Because the second Maldivian island outpost of visionary brand Soneva is The Maldives of your wildest dreams. Life unfurls in a blissful haze of hammock lounging, water sports, scuba diving on coral reefs, spa days, yoga shalas and dolphin cruises. Cute dining spots around the lagoon, castaway picnics, garden lunches and cooking classes are part of the magic.
Set the scene
Soneva Jani is an unreal world where children and adults trail about the jungly interior on push bikes, hang in hammocks on Robinson Crusoe beaches, throw themselves down slides, splash about on technicolor reefs and watch dolphins race through iridescent waters.

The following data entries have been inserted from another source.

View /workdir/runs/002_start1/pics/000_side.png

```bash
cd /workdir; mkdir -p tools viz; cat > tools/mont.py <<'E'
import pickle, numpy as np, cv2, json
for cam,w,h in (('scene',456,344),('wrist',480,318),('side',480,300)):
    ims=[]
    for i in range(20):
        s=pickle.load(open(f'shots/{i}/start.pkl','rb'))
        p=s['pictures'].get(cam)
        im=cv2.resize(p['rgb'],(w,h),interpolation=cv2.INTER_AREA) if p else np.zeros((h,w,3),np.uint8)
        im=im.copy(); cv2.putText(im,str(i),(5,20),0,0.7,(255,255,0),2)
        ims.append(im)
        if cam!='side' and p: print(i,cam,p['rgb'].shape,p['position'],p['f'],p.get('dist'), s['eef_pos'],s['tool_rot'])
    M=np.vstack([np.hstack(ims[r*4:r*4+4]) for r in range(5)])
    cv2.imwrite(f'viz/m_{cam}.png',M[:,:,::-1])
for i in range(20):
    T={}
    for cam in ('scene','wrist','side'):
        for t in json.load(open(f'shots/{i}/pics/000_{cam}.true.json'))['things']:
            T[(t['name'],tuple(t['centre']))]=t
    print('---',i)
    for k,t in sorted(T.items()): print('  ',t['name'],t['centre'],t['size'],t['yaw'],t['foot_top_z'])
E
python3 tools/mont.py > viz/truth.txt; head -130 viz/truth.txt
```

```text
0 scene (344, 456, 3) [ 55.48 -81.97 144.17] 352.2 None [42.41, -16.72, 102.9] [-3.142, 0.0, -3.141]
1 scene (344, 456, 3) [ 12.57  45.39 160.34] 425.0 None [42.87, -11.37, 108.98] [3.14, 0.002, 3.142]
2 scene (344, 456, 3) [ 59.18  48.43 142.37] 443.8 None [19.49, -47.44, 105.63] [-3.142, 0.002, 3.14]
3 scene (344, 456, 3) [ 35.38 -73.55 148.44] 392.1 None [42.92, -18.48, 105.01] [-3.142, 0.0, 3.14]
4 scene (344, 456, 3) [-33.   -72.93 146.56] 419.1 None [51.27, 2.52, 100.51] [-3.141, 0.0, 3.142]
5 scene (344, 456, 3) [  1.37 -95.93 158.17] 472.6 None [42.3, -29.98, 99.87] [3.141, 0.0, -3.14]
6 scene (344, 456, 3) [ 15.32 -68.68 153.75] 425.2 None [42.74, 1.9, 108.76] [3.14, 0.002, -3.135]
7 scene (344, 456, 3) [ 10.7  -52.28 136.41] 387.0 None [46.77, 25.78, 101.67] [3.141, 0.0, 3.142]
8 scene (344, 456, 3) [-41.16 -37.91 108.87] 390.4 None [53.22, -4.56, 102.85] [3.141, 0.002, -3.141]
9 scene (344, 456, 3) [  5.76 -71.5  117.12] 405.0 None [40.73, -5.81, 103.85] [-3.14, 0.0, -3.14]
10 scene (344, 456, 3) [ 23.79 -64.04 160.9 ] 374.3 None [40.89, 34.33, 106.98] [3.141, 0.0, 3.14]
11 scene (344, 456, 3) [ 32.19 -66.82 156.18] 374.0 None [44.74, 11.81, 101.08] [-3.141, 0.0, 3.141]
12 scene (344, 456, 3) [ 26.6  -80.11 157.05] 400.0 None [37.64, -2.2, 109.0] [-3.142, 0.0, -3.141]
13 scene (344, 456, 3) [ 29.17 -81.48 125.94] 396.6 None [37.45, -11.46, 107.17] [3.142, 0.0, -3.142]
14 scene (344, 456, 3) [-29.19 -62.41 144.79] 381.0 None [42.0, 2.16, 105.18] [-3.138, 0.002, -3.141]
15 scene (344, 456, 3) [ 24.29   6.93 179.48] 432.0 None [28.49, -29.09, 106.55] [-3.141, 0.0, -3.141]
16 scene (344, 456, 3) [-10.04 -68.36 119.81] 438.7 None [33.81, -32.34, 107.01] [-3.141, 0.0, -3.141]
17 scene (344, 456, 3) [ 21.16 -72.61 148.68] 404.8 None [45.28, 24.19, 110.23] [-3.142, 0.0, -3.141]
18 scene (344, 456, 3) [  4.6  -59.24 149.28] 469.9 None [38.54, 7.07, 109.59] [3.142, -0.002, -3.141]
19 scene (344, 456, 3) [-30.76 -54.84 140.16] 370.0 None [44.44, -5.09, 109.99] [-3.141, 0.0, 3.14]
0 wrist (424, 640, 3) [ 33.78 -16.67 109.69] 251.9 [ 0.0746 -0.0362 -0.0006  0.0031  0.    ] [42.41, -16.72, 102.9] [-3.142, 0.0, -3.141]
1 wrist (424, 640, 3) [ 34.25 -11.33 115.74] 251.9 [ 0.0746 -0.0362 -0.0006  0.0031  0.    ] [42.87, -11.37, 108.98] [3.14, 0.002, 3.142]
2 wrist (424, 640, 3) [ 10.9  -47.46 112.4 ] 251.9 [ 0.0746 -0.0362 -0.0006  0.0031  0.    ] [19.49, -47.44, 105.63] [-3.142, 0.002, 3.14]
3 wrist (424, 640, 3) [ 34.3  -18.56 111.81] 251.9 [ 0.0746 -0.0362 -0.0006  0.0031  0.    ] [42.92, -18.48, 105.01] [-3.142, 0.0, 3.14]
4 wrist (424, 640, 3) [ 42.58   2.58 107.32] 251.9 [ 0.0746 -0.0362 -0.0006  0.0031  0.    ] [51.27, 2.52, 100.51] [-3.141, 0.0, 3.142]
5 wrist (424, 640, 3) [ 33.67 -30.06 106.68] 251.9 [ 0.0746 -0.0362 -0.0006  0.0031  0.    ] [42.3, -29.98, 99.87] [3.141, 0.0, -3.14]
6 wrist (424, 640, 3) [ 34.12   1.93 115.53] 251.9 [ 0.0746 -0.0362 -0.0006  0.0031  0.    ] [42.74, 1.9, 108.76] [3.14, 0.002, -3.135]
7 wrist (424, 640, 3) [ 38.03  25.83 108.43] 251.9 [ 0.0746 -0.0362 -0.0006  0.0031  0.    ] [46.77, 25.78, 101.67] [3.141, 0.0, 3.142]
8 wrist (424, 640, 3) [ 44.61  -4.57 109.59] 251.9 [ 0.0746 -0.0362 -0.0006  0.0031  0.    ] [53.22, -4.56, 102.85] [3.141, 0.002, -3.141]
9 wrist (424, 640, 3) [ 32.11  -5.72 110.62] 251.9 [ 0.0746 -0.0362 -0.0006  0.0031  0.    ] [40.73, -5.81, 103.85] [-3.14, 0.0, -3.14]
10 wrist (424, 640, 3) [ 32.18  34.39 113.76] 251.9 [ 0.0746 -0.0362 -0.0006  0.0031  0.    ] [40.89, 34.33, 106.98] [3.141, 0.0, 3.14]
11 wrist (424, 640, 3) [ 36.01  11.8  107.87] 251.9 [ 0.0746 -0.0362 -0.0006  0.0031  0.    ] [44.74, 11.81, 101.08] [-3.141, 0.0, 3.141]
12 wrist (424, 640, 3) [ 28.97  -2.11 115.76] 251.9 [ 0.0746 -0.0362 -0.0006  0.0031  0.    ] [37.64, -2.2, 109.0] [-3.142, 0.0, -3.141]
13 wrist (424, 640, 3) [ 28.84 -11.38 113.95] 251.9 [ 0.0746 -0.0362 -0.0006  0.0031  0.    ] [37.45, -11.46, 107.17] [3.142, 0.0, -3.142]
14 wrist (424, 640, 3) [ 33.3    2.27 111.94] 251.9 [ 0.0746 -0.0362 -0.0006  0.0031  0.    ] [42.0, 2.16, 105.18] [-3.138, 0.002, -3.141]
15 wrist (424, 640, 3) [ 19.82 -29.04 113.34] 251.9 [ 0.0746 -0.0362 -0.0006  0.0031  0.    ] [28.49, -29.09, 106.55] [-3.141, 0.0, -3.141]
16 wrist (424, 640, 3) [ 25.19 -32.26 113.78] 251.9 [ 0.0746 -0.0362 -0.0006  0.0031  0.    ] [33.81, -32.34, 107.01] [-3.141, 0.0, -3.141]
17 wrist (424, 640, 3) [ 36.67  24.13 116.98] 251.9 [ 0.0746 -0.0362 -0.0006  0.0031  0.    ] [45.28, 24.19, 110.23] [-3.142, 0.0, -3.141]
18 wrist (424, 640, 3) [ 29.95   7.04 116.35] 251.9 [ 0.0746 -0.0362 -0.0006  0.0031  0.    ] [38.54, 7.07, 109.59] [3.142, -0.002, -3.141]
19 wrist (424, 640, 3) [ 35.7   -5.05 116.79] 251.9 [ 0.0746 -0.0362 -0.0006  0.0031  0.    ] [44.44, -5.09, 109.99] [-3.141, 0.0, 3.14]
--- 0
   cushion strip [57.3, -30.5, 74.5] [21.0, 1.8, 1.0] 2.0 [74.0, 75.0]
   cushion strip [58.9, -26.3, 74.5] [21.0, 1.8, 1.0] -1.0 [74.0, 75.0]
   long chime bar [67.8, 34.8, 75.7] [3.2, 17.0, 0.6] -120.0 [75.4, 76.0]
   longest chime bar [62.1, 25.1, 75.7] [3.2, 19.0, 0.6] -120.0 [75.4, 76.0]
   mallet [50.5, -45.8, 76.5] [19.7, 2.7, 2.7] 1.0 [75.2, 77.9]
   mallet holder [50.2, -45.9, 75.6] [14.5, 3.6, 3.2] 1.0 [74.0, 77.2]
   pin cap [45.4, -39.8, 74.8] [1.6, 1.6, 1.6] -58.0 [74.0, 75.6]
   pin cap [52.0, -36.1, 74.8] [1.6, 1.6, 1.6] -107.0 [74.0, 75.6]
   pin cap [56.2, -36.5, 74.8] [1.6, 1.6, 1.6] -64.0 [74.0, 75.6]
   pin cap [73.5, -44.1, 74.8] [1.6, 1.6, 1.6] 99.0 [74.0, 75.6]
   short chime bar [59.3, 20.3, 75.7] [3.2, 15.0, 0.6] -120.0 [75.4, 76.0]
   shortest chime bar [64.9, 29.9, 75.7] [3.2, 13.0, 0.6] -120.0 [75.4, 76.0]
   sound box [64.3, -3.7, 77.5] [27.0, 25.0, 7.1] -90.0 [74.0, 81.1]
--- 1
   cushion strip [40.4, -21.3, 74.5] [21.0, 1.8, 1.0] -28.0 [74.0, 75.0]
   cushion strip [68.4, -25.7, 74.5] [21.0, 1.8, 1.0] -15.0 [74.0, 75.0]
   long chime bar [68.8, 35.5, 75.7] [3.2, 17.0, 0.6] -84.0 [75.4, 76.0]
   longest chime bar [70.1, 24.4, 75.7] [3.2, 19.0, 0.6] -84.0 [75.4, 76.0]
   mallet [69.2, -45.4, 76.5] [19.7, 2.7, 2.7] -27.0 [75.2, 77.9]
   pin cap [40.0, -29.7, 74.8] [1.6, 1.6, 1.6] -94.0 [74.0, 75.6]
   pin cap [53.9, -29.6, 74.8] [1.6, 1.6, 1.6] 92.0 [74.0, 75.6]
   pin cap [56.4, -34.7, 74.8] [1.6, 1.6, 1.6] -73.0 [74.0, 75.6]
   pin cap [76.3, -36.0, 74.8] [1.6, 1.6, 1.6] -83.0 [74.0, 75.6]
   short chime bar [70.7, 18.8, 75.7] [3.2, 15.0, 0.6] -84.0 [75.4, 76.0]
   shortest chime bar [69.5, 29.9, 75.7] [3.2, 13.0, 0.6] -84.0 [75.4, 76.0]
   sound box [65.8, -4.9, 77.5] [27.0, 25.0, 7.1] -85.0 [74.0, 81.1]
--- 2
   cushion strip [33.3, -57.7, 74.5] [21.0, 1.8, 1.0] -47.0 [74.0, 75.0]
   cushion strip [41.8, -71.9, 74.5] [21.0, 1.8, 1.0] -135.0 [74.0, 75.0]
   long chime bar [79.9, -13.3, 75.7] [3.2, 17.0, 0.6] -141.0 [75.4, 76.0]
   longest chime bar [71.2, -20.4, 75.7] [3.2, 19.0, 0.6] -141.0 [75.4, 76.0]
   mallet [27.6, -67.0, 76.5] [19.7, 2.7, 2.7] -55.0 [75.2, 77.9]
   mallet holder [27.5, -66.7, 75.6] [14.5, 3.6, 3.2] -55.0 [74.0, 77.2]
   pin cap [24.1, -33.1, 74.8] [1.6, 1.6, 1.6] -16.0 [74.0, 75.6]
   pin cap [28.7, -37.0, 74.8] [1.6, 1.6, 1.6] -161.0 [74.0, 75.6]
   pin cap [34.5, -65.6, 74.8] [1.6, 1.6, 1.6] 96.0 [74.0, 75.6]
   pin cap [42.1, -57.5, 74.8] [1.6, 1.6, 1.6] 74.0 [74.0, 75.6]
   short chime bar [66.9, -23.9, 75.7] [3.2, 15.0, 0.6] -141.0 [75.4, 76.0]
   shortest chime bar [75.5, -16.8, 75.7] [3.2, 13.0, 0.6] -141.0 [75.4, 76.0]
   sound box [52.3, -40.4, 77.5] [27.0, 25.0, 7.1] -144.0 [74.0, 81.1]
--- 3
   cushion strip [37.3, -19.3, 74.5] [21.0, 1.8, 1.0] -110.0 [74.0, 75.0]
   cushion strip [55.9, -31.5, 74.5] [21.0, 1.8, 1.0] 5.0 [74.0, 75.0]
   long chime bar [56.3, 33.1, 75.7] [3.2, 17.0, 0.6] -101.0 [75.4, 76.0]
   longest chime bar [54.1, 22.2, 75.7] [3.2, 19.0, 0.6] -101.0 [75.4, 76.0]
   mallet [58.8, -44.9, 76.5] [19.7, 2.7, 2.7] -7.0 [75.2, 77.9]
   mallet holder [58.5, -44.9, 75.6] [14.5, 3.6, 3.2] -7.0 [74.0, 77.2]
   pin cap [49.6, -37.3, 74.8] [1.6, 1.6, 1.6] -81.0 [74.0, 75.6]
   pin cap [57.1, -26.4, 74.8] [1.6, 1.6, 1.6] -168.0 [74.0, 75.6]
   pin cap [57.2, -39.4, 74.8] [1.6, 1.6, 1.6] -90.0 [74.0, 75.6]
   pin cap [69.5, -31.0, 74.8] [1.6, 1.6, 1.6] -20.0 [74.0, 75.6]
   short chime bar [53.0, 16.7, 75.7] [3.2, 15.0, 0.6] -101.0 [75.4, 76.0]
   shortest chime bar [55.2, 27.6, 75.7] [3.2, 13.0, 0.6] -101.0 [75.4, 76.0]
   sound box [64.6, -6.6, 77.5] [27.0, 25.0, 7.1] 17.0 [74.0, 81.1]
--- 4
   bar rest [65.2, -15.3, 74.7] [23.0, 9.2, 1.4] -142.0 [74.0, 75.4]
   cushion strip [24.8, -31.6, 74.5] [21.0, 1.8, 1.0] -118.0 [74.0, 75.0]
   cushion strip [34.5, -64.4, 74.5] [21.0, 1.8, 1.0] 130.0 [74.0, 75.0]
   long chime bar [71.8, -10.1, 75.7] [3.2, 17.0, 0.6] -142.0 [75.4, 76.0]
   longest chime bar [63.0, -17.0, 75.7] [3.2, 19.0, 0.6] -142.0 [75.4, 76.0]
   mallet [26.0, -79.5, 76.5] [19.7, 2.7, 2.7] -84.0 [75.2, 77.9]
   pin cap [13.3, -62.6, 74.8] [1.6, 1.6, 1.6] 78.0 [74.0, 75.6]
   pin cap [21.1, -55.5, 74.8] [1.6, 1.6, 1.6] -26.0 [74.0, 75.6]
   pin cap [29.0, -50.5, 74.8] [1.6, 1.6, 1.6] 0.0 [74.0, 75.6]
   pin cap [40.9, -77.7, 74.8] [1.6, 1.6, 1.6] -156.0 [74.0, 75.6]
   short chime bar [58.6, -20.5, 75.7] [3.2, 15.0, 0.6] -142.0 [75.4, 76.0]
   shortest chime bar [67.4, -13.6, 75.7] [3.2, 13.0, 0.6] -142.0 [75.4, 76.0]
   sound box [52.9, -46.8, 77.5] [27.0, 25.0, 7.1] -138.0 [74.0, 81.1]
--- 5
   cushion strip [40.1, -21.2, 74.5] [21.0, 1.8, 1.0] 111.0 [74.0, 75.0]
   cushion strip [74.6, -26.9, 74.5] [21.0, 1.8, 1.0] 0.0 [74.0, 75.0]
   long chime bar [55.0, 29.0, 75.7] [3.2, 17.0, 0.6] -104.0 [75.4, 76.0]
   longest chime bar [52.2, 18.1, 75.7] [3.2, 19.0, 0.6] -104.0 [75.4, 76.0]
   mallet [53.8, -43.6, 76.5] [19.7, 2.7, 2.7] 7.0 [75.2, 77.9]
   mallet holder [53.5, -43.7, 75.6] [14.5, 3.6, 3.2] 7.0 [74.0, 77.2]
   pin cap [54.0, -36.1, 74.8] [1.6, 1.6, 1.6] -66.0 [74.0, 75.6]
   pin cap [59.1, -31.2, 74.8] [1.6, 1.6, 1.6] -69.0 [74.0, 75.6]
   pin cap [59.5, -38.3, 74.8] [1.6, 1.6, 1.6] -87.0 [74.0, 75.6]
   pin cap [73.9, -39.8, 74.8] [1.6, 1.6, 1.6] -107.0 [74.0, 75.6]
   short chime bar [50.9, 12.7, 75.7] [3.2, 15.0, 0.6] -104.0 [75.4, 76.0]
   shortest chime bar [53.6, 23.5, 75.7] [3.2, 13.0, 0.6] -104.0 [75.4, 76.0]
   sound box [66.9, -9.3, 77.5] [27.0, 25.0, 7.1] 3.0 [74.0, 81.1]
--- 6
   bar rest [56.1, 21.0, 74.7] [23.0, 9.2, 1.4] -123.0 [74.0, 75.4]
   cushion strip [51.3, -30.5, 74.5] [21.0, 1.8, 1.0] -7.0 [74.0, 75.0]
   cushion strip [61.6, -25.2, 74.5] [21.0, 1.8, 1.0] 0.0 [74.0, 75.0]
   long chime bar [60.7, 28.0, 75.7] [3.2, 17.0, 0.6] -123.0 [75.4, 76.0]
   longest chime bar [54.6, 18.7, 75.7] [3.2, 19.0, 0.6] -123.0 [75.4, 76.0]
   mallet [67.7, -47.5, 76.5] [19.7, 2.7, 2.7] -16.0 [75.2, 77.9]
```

The drama and delight of the overwater villas, with their glass-bottomed floors and slides whooshing into the baby-blue lagoon, bring out the child in adults, as does the restaurant that comes with its own outdoor cinema, Director’s Cut. But it’s not just about embracing your inner child. There are many adult treats, from a cross-island smorgasbord of restaurant options to an incredible island spa.
The backstory
In 1995, Soneva Fushi, created by Sonu Shivdasani and Eva Malmström Shivdasani opened on the island of Kunfunadhoo, in the Maldives’ Baa Atoll, with 42 villas, introducing the first spa to the island nation. It started out under the resort brand Six Senses, but the Shivdasanis sold and split from Six Senses in 2012 to establish owner-operated Soneva, which has Soneva Fushi; Soneva Jani; a boat, Soneva in Aqua, all in the Maldives; and Soneva Kiri in Thailand. Everything at Soneva is thoughtfully created by owners Sonu and Eva Shivdasani. They live on Soneva Fushi, which explains why their investment is absolute, and the sense of familial intimacy and their conscientious values so pervasive.
The rooms
The fifty-one overwater villas with one to four bedrooms and private deck pools, some with waterslides into the lagoon, have retractable roofs for stargazing, just because. (The newest over-water villas on the north side are nicest.) Open-plan living spaces in timbers and whites, with purple-coral and sea-blue accents, have little portholes and glass bottoms for tropical fish viewing in the tropical lagoon. Seven new beachfront island villas offer private pools and expansive indoor-outdoor living spaces and range from one to four bedrooms.
The area
A 150-acre island on the fringe of the Medhufaru lagoon in the Noonu Atoll, blanketed in verdant foliage and ringed with neon-white beach. The unreal swatch of cornflower sky, racing green jungle and baby blue water, marshmallowy white sands, and technicolour reefs, along with the calming fragrance of sun-warmed pandan leaves, is wellbeing in essence. This is a place where nature calls you to return to yourself, and your shoes disappear into a canvas bag on arrival, not to be seen till you leave. Take a 40-minute seaplane flight from Malé, a 60-minute speedboat ride from Soneva Fushi, or a half-day cruise from Soneva Fushi onboard Soneva in Aqua.
The service
Warm, welcoming and friendly whilst being efficient and attentive. Butlers are split between villas and zoom around on buggies, delivering guests between activities, restaurants and spa appointments, and communicating with you via Whatsapp.
Food and drink
Barn-like The Gathering, on the north side, is an overwater barn of multiple restaurants, a library and a wine cellar. A cross-island restaurant smorgasbord includes Overseas by Mathias Dahlgren, an organic garden-set idyll So Organic, and a rotation of diverse visiting chefs (this year’s includes Tom Aikens to Jane Alty, co-owner of Peckham Thai street food hero The Begging Bowl). The extensive gardens supply a quantity of fruits, vegetables and herbs to the various restaurants.
Spa and wellbeing
On the eastern flank of Soneva Jani, where green turtles return to lay eggs between the mangroves and the gentle surf, the three-level Island Spa skims above the treeline like a vast elongated tree house. Thick-walled egg-shaped treatment rooms linked by walkways float towards a yoga shala topped with a meditation platform, their facades coated with timber tiles curved like lizards’ scales.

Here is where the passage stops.